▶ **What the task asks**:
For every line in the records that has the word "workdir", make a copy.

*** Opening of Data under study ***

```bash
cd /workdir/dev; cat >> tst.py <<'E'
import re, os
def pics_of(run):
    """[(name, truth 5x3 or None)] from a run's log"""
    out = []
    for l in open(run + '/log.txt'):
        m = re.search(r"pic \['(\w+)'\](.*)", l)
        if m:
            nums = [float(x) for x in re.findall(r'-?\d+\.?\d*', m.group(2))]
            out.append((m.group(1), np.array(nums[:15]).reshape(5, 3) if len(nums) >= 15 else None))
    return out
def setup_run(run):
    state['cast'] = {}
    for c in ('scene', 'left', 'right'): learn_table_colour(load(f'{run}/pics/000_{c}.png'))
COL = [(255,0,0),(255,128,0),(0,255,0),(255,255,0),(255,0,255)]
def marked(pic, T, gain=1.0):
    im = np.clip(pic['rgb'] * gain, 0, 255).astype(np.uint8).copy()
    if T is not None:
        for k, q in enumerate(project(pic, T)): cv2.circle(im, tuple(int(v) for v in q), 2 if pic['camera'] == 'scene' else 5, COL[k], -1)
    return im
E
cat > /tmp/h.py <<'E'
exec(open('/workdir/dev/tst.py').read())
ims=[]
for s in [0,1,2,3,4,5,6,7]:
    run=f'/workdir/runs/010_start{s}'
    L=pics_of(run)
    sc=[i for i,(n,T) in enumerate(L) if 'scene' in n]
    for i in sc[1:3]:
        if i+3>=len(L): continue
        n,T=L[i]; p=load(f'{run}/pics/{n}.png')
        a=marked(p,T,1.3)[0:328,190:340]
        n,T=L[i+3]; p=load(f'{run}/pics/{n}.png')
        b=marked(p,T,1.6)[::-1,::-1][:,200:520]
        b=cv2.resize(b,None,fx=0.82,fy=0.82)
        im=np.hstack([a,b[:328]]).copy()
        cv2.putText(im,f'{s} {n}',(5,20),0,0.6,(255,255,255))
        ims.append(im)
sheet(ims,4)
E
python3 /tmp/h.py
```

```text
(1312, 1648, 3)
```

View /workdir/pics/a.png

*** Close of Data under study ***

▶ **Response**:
cd /workdir/dev; cat >> tst.py <<'E'
exec(open('/workdir/dev/tst.py').read())
    run=f'/workdir/runs/010_start{s}'
View /workdir/pics/a.png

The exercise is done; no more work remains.